The timing of this bill, tabled last spring, could not be more appropriate given the concerns raised by the recall of beef products from XL Foods Inc. During a food recall, one of the most time-consuming activities is getting access to a company's records to try to sort out who their suppliers are and who in turn they supply.
The CFIA also needs to know what food was processed at precisely what time and precisely where in the facility that processing went on. Every business keeps records in its own unique way. This information is usually kept in a format that expedites shipping and receiving or accounts payable and receivable. This is the way business operates.
However, what we need to speed up food safety investigations is full traceability. Having enhanced authority to require industry to have traceability systems in a standardized format will be a powerful tool in the hands of food safety investigators at the CFIA and, of course, the Public Health Agency of Canada.
Furthermore, this legislation provides for an authority that will require industry to keep and provide records in a manner that is more easily understood by these regulatory bodies. It would also provide for an authority to compel industry to turn over records in a more timely manner. This last part is key.
The Liberal Party has claimed that this provision already exists. That is false. While currently CFIA inspectors can require a company to produce documents, inspectors have no provision to demand those documents in a more timely manner. While the Liberals refuse to accept this, those who understand the issue know that this discrepancy exists.
Dr. Sylvain Charlebois, associate dean of the University of Guelph's College of Management and Economics, recognizes that this power is currently missing from CFIA's arsenal. He said:
The CFIA...does not have the authority to compel the speedy delivery of information from industry during an outbreak.
This is testimony coming right from the member for Guelph's own riding. Our government knows this is something that must be remedied and the safe food for Canadians act would do just that.
The bill also provides improved import controls at our borders. The new act would strengthen import controls by including powers to license all importers and prohibit the importation of unsafe food commodities. Holding importers ultimately accountable for the safety of imported food sustains a level playing field between importers and domestic producers.

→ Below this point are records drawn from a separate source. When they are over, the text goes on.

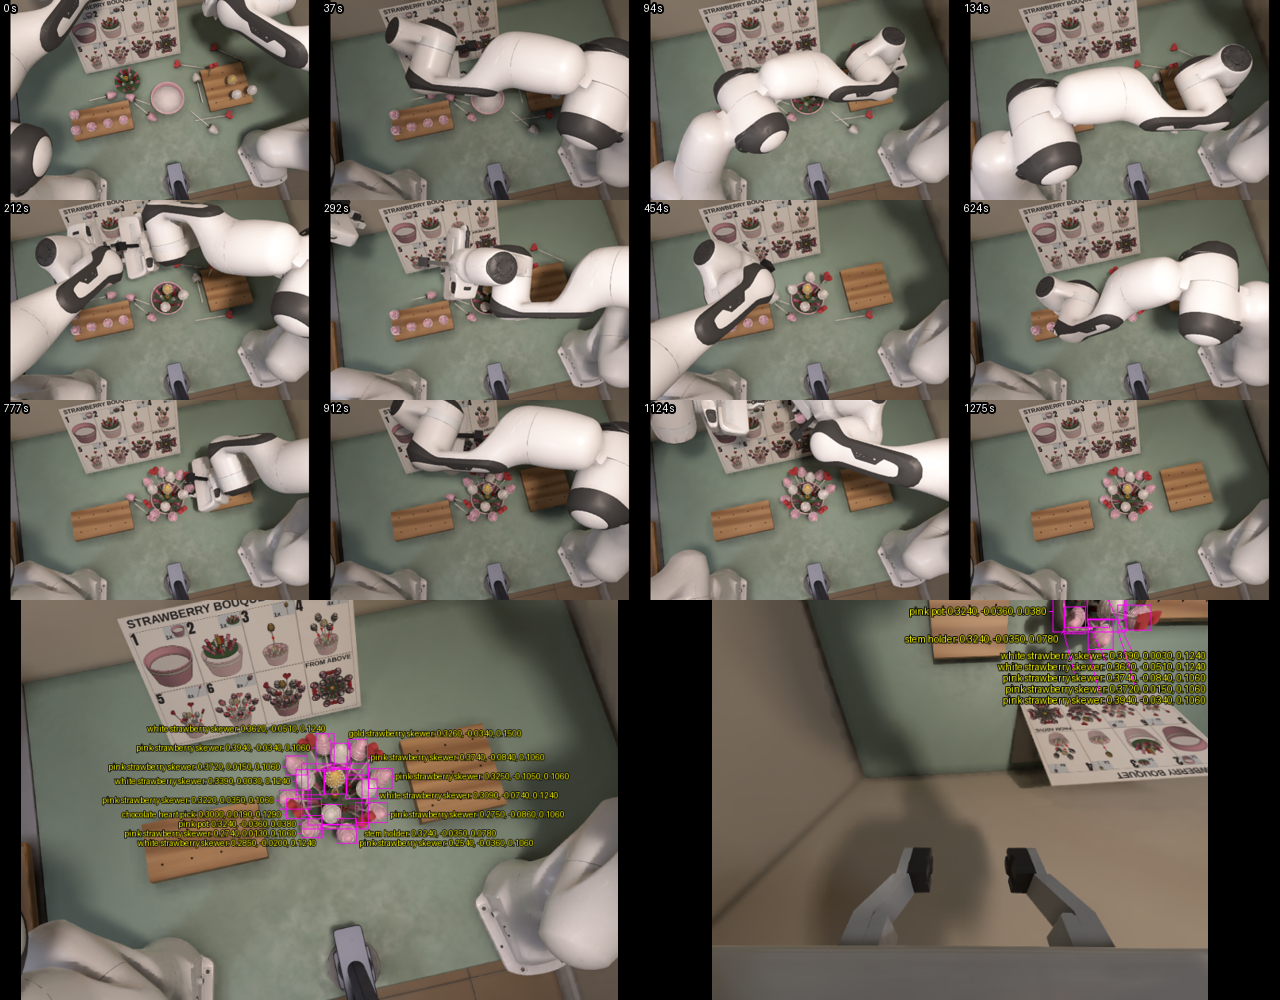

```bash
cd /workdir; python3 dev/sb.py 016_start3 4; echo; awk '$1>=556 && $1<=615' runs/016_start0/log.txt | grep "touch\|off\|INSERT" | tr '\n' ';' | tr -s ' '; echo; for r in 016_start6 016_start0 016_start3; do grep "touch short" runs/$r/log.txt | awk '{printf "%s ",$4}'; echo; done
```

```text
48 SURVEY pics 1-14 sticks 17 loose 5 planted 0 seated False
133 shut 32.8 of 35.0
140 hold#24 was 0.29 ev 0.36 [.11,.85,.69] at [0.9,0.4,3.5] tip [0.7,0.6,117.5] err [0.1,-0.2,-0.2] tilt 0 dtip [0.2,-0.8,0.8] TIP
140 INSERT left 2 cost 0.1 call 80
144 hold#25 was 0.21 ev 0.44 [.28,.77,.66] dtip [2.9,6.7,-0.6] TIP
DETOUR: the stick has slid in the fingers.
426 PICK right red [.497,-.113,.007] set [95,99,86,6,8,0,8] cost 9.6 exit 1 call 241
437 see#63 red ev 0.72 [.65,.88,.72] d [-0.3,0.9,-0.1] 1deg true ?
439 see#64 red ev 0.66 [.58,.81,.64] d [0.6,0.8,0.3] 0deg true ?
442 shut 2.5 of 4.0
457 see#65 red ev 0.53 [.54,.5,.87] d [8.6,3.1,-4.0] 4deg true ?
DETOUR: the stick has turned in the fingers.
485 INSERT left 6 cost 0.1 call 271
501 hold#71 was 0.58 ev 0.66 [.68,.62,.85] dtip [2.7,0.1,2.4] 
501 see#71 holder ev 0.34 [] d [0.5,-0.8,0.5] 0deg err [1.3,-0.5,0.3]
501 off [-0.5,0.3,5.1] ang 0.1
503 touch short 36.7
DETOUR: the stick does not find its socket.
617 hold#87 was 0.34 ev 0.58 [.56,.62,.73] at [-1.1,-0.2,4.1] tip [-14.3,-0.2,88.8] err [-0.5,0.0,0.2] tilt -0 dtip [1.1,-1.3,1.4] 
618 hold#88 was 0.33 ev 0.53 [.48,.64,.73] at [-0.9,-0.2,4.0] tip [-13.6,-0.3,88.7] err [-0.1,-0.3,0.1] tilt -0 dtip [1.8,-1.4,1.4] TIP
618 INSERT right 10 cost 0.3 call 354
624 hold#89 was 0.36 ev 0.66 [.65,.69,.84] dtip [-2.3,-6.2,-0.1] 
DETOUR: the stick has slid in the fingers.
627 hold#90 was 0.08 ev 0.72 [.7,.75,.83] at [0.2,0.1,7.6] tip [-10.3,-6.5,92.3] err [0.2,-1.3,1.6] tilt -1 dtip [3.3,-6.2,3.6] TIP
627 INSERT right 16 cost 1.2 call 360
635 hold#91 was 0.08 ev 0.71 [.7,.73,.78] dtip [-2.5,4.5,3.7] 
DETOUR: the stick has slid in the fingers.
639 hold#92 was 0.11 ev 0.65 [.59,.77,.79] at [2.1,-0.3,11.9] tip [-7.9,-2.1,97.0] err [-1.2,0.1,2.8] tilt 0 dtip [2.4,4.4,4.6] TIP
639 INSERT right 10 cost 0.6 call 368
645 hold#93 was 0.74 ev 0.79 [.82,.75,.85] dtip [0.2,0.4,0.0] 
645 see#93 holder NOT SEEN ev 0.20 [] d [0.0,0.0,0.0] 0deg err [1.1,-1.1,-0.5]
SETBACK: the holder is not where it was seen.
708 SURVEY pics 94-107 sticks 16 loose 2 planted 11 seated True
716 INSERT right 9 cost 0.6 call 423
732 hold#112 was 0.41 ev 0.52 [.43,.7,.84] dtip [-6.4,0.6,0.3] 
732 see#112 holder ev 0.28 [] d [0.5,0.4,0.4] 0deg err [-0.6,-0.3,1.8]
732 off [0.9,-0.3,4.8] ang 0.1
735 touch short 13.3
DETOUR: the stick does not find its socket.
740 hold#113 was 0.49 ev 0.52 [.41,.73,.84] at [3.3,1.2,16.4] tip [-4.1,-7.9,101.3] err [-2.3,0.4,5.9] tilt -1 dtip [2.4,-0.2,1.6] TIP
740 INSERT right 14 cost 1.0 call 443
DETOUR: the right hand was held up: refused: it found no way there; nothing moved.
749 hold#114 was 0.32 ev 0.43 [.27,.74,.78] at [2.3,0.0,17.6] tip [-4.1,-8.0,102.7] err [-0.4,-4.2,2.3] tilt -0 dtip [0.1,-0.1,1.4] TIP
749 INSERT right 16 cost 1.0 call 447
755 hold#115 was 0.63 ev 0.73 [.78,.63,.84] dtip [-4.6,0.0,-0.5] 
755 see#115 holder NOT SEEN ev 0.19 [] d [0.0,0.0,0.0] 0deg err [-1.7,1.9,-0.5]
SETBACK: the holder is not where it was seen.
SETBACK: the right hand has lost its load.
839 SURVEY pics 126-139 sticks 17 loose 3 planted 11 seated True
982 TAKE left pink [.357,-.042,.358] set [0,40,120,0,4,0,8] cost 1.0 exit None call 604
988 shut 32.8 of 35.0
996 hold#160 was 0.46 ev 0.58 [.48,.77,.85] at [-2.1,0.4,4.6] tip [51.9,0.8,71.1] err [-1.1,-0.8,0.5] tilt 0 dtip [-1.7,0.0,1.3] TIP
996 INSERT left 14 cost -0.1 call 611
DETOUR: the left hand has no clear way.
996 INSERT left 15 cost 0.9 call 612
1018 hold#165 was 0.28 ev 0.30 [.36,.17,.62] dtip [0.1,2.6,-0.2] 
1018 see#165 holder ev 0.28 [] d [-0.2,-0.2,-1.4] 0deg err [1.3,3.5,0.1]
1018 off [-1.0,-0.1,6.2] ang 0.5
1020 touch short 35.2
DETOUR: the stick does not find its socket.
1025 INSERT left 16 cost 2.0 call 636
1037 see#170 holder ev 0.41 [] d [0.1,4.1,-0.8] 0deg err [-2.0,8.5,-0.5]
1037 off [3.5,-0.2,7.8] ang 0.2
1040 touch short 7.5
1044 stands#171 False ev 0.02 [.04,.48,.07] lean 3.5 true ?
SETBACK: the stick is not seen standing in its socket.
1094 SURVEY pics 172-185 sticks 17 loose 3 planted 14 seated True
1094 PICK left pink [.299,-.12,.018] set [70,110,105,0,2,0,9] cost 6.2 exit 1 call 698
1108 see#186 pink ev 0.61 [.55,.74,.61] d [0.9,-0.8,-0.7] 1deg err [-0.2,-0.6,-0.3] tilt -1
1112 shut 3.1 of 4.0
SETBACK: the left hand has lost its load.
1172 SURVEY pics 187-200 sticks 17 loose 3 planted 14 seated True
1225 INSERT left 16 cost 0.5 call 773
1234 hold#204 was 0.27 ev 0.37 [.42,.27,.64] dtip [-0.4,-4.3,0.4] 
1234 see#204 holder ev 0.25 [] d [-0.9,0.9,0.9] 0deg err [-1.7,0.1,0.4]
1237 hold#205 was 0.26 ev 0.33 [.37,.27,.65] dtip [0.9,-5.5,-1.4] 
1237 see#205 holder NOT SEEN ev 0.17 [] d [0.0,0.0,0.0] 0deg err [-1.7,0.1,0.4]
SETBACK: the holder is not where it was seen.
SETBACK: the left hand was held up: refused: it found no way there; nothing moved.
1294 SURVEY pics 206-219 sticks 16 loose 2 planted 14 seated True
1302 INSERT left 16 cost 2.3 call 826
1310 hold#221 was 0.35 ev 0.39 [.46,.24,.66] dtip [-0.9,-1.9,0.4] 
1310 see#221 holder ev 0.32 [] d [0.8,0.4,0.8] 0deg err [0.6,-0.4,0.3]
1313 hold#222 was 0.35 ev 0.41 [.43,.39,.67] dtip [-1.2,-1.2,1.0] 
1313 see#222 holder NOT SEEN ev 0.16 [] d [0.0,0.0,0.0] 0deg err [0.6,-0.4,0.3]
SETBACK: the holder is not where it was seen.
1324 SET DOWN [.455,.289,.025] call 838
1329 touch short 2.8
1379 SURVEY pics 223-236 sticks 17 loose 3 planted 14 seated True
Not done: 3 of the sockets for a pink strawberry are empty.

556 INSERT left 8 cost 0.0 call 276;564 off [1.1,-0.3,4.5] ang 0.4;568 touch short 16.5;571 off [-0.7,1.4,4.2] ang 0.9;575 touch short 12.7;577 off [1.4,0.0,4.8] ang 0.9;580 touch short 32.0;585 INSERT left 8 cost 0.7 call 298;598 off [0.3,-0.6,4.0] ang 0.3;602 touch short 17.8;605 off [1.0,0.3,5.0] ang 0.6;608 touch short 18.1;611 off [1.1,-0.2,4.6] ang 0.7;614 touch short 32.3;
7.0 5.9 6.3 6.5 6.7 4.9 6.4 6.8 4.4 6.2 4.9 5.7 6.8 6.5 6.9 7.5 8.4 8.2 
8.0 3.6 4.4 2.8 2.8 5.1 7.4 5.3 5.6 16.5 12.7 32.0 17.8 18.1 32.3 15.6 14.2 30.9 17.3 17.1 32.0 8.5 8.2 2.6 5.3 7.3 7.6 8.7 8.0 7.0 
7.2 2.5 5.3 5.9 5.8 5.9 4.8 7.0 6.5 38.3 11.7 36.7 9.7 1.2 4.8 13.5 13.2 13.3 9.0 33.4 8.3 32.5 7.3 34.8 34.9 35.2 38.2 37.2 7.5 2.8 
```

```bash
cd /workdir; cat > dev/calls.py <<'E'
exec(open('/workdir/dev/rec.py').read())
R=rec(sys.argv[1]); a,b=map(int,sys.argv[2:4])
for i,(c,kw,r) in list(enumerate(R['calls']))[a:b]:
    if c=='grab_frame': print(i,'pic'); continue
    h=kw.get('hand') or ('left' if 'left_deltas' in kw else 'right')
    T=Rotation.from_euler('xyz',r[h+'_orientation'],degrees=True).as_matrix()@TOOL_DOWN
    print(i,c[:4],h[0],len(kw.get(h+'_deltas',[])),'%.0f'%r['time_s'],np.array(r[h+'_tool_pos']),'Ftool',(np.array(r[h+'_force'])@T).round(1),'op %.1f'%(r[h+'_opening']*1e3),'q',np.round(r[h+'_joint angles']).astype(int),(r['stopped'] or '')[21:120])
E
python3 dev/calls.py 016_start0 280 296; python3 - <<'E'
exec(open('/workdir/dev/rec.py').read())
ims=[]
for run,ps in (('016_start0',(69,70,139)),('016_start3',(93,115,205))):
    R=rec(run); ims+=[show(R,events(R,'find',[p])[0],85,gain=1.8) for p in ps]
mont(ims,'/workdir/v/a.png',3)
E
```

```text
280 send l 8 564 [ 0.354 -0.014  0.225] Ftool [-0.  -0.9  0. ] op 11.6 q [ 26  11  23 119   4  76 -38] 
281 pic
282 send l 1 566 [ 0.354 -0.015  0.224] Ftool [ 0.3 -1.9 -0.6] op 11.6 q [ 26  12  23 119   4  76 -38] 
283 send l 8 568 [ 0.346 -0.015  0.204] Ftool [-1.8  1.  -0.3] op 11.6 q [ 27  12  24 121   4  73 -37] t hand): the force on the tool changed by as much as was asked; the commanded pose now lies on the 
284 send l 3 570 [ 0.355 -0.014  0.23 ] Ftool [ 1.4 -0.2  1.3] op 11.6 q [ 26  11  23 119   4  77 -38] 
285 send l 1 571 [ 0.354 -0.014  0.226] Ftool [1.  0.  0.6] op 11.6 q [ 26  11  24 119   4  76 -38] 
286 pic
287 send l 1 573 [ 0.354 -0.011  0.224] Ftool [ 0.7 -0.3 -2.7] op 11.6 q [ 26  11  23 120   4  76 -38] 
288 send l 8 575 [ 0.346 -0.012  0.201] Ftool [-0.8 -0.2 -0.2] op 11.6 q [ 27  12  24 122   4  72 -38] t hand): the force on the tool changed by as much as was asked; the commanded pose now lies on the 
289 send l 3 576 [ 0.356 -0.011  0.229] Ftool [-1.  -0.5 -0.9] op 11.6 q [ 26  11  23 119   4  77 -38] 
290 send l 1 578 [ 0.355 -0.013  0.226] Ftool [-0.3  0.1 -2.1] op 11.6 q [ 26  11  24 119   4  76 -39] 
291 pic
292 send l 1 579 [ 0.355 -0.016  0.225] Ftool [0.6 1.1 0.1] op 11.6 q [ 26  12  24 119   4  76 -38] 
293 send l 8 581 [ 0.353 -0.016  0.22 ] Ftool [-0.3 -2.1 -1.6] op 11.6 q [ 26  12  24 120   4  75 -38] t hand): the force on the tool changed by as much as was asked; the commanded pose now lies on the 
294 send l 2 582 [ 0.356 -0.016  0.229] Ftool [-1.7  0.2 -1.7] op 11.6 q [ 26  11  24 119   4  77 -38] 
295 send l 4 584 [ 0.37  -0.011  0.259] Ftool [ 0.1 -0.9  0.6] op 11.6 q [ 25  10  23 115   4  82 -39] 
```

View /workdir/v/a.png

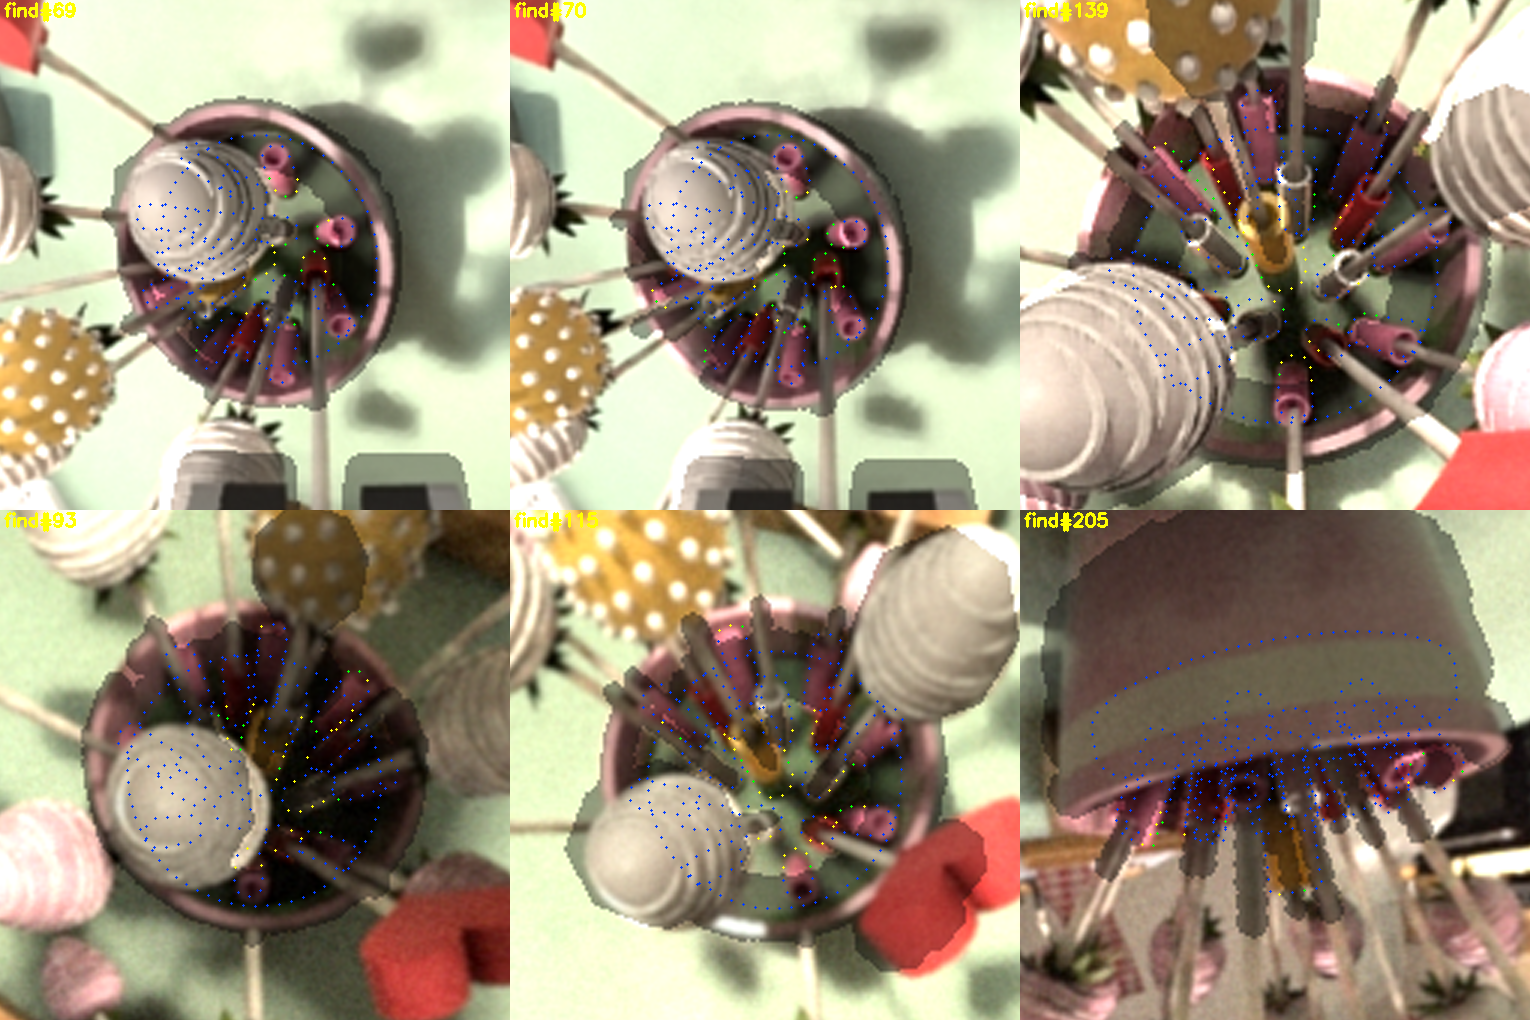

Canadians know that the CFIA is made up of professionals who take their jobs seriously. In fact, Ellen Goddard, an agricultural economist with the University of Alberta, recently said she thinks there is nothing more CFIA can do and that they are taking every precautionary step they can to ensure the system is as safe as it possibly can be.
With the passage of the bill, the CFIA will have even more authority to protect Canadian consumers because the bill has numerous provisions, which the Speaker outlined, that seek to strengthen our already robust food safety system.
Our government takes the safety of Canadian food very seriously. With all the added attention to food safety, the opposition has continuously tried to muddy the waters when it comes to our government's record of supporting food safety. Allow me to clarify our record right now.
Since taking office, our government has hired more than 700 net new inspectors. This includes 170 dedicated to meat. Our government has increased the CFIA's overall budget by 20% since 2006. Dr. Sylvain Charlebois again stated recently, “Canada spends about $10 per capita on food safety, which is more than most industrialized countries”.
With respect to the XL facility in Brooks, our government has increased the number of CFIA inspectors at this plant by 20%.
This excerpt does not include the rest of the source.